Classes in the woods

Seventy Ho families are running a primary school for their children at Kalaita village deep inside Jharkhand’s Saranda forest

April 24, 2013 02:10 pm | Updated 02:19 pm IST

Chalking out the syllabus: A class in progress. Photos: Manob Chowdhury

Chalking out the syllabus: A class in progress. Photos: Manob Chowdhury

Deep inside the Saranda forest in Jharkhand’s West Singhbhum district, seventy Ho adivasi families in Kalaita village have built and are running a primary school that is now attended by children from their village and five other nearby villages.

In 2002, the villagers pooled in material and contributed their labour to construct the mud and wood structure, which is divided into two parts to hold classes from 1 to V. There are 115 children who attend this school, including those who come from Jambaiburu, Dharnadiri, Sagwanberha, Balehatu and Mirchigarha villages.

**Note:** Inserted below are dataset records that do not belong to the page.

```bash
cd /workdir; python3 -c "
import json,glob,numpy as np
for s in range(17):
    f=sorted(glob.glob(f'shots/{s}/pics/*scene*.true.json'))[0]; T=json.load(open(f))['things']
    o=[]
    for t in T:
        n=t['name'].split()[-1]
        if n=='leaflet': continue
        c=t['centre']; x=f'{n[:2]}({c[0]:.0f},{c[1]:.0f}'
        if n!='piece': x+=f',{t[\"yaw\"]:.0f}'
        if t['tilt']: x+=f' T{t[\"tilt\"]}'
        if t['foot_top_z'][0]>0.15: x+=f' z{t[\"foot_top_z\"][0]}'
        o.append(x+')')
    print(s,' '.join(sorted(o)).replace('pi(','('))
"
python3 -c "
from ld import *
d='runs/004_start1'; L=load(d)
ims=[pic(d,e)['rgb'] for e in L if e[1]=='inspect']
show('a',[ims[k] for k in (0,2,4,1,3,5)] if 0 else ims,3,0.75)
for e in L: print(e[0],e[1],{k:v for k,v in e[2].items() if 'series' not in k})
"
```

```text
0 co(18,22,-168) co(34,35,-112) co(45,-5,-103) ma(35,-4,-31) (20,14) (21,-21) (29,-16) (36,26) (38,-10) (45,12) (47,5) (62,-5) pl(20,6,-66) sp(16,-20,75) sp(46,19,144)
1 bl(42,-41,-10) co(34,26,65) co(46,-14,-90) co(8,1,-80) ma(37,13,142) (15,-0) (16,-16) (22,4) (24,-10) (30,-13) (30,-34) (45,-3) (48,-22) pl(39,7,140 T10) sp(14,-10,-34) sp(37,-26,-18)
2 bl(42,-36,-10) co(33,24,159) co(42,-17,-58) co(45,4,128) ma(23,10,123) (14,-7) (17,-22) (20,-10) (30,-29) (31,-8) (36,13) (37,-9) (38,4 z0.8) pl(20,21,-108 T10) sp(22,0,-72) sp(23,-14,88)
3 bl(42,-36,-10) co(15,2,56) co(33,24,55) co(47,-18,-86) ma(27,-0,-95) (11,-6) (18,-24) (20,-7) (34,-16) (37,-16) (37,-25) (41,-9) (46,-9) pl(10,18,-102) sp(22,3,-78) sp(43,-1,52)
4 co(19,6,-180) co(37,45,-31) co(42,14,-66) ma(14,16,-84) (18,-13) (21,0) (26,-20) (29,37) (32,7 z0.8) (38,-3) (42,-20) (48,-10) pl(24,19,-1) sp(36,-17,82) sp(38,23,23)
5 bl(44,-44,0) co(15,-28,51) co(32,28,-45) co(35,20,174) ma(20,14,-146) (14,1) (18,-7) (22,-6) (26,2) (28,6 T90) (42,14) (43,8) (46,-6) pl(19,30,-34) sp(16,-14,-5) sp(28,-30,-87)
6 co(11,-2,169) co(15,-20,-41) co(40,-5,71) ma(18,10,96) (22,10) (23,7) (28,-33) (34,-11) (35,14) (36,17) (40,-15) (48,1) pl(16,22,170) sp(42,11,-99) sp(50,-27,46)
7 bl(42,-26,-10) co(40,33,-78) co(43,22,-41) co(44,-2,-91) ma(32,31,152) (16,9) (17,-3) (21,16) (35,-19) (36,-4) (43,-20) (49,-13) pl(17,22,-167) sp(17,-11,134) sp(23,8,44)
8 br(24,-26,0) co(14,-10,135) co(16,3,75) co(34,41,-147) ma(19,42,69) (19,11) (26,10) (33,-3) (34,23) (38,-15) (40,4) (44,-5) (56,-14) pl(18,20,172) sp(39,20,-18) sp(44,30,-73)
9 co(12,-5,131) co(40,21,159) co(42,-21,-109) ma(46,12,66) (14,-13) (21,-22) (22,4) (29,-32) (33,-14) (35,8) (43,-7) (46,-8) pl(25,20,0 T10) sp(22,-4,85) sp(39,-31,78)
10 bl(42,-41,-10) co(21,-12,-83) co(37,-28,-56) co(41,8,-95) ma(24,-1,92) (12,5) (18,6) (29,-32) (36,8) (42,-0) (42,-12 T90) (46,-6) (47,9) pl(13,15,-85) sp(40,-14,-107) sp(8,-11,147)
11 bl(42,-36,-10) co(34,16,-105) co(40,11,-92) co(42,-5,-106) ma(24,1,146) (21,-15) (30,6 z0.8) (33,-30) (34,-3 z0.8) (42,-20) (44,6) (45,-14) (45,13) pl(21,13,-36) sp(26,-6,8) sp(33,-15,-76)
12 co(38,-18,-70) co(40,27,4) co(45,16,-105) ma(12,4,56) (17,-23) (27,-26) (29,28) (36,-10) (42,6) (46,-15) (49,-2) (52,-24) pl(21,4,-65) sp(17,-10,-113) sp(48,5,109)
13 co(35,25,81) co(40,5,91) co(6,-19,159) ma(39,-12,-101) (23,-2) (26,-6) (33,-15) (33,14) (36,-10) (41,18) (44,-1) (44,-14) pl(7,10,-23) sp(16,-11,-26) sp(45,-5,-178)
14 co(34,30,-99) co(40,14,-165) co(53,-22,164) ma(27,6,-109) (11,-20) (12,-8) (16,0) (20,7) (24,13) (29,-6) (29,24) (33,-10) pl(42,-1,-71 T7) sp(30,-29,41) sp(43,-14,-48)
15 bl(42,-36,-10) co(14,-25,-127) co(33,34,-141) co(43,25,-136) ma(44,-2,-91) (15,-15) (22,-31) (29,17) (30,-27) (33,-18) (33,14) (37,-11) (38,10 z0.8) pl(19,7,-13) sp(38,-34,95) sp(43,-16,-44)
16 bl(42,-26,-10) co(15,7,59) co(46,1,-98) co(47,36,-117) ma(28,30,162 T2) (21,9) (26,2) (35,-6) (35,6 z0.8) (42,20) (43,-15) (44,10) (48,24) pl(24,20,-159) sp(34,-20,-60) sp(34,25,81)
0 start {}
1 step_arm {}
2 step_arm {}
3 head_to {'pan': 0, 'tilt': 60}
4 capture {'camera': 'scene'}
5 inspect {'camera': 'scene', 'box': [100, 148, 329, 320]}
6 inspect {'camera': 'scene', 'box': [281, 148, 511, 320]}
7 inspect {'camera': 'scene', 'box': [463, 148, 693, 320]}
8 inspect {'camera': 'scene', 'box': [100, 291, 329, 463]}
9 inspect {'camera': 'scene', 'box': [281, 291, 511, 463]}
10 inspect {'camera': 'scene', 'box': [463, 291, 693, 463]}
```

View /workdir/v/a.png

“Initially, Savitri Alda, an adivasi girl from Kalaita who had studied till class X, volunteered to teach the village children here. But she got married and left a few years back. Then the villagers approached the block officer in Naomundi for help. The officials recognised the school and appointed three para-teachers, including me. Two of us teach here now,” said Manju Birva, a para-teacher at the Kalaita primary school.

In 2012, the Steel Authority of India (SAIL), which has been operating an iron ore mine in Kiriburu, 25 km from the village, since the 1970s, announced that it will appoint more para-teachers as per the school’s requirements. It has started a bus service for Ms. Birva and other teachers from three villages nearby, as part of its corporate social responsibility activities. “After the panchayat elections in 2010, we requested Parvati Kiro — the new panchayat mukhiya and she helped organise this bus from SAIL,” said Ms. Birva.

Kalaita is one of over 100 “Jharkhandi villages” in the area which were settled by adivasis from nearby districts during the 1980s when led by Devendra Manjhi, they launched a movement against government restrictions on use of forest produce and to oppose the Forest Department’s planting teak in this sal forest. Though it was made part of Naomundi block in 2009 and the administration has since given forest pattas to villagers, “Jharkhandi villages” are not yet recognised as revenue villages by the Jharkhand government. The village lies 20 km from Thalkobad, one of the 56 villages in six panchayats that are the focus of the Rs. 250-crore Saranda Development Plan (SDP) launched by the Union Ministry of Rural Development in 2011 for implementing government schemes in areas that were under Maoist-rule till 2010 but is not included in the SDP.

“After the village was included as part of Naomundi in 2009, the villagers made several rounds of the block office for help with improving the school building, adding a concrete roof, for a new blackboard. The officials helped with getting new teachers though there are still improvements required in the school building,” said Parvati Kiro, who was elected mukhiya when panchayat elections were held in Jharkhand villages in 2010 after a gap of 32 years.

Most of the 70 adivasi families in Kalaita work for SAIL contractors: carrying sand for two-three months of the year in Kiriburu or by selling sal daatun (toothbrushes) which sell for Rs. 5 a piece in the Kiriburu market.